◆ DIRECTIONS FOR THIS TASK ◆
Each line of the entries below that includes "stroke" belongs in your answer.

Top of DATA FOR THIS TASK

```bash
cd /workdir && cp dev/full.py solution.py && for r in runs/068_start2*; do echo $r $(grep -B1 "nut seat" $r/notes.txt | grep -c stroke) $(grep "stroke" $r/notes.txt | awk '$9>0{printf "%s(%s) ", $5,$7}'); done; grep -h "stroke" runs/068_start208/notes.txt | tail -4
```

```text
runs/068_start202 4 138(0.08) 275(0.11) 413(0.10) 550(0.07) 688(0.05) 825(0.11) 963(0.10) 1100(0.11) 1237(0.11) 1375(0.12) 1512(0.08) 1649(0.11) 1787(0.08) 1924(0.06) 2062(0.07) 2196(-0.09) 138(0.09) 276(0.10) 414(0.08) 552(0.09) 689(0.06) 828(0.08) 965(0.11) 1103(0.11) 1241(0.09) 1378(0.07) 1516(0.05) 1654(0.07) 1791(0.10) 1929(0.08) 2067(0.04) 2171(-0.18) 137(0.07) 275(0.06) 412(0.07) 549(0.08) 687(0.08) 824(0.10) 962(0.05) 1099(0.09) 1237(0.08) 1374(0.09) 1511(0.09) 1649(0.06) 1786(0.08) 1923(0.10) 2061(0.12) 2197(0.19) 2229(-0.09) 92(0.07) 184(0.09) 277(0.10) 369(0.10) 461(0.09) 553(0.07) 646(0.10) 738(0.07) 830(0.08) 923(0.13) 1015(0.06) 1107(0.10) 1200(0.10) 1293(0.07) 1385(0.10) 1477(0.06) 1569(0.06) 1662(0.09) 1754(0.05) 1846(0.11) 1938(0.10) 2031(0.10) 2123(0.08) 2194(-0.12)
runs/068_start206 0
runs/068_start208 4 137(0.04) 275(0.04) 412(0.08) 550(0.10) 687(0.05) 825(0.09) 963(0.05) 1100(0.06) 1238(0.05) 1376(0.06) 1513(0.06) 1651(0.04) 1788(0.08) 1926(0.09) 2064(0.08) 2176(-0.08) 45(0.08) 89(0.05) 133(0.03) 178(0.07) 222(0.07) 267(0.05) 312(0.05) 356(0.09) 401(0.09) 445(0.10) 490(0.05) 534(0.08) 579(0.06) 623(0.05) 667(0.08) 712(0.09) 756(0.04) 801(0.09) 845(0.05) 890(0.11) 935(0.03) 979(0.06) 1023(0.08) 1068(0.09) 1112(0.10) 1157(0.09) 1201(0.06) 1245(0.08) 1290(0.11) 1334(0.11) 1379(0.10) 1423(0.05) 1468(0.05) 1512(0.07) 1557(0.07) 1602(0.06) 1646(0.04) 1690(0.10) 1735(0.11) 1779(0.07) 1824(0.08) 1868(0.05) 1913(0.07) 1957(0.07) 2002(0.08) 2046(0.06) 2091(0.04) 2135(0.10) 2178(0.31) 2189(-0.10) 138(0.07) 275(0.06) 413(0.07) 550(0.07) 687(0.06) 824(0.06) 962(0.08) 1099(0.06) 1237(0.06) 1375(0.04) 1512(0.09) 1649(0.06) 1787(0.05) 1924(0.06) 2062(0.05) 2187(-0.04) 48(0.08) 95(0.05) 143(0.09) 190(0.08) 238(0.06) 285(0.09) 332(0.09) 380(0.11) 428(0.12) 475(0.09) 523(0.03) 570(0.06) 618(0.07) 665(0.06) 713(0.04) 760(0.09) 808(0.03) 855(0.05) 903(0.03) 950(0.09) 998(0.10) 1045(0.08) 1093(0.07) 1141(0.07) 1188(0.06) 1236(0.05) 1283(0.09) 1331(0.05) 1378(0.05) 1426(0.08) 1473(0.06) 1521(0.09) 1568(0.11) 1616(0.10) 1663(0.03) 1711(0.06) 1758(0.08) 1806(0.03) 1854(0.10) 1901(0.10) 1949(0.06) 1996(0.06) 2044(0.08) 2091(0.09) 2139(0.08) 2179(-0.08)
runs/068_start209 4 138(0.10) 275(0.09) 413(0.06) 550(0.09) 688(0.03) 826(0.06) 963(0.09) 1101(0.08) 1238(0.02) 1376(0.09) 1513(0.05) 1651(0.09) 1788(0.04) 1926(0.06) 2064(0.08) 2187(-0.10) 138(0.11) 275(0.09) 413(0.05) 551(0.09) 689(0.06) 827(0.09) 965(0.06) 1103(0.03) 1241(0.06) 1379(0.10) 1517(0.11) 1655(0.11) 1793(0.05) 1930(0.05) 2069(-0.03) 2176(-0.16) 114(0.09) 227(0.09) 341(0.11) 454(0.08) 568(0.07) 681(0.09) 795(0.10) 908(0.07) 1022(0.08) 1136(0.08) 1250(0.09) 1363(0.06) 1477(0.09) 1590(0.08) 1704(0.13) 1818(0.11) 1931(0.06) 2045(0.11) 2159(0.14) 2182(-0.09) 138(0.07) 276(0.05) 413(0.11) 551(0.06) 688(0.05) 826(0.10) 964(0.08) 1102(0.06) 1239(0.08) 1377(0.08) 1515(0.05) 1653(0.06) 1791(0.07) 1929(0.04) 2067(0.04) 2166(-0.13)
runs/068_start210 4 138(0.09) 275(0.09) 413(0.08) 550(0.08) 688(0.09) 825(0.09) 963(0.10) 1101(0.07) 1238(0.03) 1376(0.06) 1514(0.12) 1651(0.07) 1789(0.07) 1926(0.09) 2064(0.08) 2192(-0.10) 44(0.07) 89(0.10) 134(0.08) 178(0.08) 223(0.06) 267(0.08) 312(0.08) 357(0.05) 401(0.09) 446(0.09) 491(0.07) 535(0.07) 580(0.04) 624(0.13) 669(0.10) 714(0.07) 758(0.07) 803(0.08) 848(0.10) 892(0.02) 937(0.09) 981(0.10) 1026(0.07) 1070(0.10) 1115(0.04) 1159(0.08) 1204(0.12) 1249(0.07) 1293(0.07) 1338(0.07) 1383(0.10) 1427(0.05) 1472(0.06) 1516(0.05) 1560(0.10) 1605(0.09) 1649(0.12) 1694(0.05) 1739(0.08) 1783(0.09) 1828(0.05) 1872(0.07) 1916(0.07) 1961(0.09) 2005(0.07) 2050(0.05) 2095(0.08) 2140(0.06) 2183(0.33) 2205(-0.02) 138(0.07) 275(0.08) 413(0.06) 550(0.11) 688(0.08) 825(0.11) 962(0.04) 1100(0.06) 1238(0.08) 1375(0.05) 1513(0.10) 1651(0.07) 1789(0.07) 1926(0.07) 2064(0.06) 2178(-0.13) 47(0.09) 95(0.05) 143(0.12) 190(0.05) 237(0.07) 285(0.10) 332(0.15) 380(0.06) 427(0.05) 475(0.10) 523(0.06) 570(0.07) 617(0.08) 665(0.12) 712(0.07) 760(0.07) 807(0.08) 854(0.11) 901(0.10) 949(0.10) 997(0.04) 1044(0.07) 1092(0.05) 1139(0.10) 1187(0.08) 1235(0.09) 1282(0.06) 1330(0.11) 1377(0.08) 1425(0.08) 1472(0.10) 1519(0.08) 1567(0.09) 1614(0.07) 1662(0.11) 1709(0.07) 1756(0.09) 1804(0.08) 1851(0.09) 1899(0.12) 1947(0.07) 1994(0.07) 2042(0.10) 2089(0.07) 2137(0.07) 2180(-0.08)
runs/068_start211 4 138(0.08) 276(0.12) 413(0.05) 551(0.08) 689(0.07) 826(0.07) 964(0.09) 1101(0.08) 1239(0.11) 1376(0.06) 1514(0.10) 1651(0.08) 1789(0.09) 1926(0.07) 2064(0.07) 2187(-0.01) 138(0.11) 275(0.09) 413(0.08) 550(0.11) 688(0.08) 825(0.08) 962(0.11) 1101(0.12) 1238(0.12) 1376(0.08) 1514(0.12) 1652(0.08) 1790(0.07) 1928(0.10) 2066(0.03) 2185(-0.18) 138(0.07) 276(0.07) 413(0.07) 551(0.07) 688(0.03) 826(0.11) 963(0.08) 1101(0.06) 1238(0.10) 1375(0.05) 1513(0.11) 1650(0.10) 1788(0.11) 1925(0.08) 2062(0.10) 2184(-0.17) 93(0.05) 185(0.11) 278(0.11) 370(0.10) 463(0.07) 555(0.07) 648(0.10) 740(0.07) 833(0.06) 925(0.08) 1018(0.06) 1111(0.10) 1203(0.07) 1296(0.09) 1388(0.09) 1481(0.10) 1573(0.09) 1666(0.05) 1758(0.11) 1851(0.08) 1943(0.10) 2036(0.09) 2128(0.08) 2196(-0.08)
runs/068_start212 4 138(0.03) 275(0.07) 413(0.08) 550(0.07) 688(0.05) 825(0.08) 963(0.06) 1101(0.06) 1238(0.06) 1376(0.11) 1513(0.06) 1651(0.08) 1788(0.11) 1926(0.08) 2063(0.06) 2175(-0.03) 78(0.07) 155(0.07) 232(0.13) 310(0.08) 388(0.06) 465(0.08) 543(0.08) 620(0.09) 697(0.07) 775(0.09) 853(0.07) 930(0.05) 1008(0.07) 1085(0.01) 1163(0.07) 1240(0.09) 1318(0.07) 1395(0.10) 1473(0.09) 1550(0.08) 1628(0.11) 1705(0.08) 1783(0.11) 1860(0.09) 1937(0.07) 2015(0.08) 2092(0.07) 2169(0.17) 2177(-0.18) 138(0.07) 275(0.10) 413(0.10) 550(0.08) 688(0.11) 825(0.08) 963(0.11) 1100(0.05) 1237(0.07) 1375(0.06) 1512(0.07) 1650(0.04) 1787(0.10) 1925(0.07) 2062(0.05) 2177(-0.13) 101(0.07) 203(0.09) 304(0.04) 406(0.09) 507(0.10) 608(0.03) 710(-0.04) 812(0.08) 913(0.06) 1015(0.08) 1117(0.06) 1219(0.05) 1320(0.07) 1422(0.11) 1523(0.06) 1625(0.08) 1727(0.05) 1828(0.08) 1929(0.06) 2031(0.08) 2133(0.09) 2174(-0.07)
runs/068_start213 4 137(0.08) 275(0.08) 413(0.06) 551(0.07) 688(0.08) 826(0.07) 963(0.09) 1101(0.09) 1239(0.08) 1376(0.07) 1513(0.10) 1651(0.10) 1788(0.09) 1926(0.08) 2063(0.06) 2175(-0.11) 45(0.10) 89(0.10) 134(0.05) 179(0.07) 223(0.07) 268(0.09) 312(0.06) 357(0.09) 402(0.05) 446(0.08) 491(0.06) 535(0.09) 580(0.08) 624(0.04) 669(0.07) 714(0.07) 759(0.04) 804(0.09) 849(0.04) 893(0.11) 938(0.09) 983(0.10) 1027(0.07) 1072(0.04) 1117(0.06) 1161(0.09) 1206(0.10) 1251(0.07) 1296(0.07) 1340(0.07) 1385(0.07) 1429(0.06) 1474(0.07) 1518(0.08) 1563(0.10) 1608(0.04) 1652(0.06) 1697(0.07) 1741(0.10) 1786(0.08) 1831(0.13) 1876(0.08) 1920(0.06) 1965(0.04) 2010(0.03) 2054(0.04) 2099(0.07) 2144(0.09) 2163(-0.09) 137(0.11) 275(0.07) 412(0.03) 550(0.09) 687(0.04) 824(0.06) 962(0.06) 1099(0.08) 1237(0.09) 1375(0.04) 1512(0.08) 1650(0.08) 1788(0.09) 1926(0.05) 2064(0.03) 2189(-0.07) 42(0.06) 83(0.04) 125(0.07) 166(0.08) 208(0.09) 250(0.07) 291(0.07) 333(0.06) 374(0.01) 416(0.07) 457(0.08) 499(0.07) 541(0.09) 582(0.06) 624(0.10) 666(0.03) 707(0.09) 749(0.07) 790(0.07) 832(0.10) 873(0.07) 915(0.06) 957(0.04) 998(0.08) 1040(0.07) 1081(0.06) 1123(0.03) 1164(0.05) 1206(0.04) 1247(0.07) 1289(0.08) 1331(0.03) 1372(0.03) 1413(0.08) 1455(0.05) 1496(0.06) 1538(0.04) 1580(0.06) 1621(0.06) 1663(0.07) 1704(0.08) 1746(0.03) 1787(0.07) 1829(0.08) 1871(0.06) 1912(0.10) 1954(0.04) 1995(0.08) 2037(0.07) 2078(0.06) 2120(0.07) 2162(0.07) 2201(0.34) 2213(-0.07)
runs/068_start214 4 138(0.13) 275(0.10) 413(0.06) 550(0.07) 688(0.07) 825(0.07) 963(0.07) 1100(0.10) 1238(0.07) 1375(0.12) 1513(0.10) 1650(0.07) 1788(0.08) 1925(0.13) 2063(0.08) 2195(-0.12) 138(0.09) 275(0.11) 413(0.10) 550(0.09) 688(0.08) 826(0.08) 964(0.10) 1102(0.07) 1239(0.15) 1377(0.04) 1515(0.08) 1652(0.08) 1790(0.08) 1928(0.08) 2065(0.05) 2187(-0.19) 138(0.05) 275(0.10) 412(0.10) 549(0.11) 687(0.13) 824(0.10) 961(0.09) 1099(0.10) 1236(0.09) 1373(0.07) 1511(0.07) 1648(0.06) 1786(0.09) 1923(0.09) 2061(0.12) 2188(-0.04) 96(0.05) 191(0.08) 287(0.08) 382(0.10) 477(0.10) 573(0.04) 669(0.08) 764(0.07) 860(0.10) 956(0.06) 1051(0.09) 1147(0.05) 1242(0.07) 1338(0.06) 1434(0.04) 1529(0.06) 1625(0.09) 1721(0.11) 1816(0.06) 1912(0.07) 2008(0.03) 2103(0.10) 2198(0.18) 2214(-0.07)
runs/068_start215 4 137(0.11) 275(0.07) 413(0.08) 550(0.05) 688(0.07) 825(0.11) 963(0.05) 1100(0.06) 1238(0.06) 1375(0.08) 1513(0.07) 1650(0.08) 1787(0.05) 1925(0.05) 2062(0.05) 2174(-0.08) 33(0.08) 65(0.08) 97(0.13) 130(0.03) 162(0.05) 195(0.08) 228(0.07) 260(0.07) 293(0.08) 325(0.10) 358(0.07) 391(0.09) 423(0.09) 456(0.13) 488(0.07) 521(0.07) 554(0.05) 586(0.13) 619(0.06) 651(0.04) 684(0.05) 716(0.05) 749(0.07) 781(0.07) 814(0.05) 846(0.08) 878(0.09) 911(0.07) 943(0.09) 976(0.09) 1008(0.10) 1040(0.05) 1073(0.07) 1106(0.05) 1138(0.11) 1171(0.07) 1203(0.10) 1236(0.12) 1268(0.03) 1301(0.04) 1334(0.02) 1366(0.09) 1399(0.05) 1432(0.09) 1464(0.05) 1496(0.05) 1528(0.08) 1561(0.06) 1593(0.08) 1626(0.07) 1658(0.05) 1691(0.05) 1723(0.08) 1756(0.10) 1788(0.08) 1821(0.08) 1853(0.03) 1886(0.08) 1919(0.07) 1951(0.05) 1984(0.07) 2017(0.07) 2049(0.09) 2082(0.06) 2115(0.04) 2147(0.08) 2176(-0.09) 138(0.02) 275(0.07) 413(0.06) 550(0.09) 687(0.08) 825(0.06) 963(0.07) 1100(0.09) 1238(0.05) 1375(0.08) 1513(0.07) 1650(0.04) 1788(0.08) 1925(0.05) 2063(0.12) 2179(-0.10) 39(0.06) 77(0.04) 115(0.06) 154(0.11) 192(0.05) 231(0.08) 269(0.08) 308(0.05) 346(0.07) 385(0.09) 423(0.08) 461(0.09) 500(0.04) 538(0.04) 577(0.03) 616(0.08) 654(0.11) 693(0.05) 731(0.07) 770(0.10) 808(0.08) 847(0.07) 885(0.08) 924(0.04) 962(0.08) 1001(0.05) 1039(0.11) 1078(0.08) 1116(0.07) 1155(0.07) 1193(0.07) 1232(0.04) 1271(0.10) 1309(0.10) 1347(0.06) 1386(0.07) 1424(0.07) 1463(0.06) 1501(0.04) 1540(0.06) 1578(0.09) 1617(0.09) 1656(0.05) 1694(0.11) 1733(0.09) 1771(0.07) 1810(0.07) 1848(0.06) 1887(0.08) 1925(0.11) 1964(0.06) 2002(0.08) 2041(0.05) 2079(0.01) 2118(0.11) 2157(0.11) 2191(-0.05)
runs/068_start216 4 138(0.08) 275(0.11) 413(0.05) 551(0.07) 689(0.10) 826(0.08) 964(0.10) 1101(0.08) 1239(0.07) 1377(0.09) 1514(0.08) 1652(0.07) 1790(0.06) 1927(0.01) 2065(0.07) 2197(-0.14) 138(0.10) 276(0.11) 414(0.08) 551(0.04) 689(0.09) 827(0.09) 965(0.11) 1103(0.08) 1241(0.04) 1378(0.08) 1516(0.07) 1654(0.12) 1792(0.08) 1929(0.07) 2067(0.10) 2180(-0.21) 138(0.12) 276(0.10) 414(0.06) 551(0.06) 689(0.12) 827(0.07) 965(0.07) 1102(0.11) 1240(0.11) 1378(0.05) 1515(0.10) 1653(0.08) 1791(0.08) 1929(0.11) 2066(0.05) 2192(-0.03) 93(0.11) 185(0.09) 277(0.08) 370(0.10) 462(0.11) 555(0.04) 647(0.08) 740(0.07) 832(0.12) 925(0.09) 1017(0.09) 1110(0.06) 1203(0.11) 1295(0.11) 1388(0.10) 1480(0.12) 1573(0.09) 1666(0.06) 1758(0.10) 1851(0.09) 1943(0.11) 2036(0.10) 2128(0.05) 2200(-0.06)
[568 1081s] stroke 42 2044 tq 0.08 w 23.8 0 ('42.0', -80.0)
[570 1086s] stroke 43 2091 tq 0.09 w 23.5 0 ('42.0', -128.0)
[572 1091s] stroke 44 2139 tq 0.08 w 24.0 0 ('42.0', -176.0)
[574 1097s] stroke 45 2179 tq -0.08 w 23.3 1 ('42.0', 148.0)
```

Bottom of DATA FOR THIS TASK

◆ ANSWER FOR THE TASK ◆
cd /workdir && cp dev/full.py solution.py && for r in runs/068_start2*; do echo $r $(grep -B1 "nut seat" $r/notes.txt | grep -c stroke) $(grep "stroke" $r/notes.txt | awk '$9>0{printf "%s(%s) ", $5,$7}'); done; grep -h "stroke" runs/068_start208/notes.txt | tail -4
[568 1081s] stroke 42 2044 tq 0.08 w 23.8 0 ('42.0', -80.0)
[570 1086s] stroke 43 2091 tq 0.09 w 23.5 0 ('42.0', -128.0)
[572 1091s] stroke 44 2139 tq 0.08 w 24.0 0 ('42.0', -176.0)
[574 1097s] stroke 45 2179 tq -0.08 w 23.3 1 ('42.0', 148.0)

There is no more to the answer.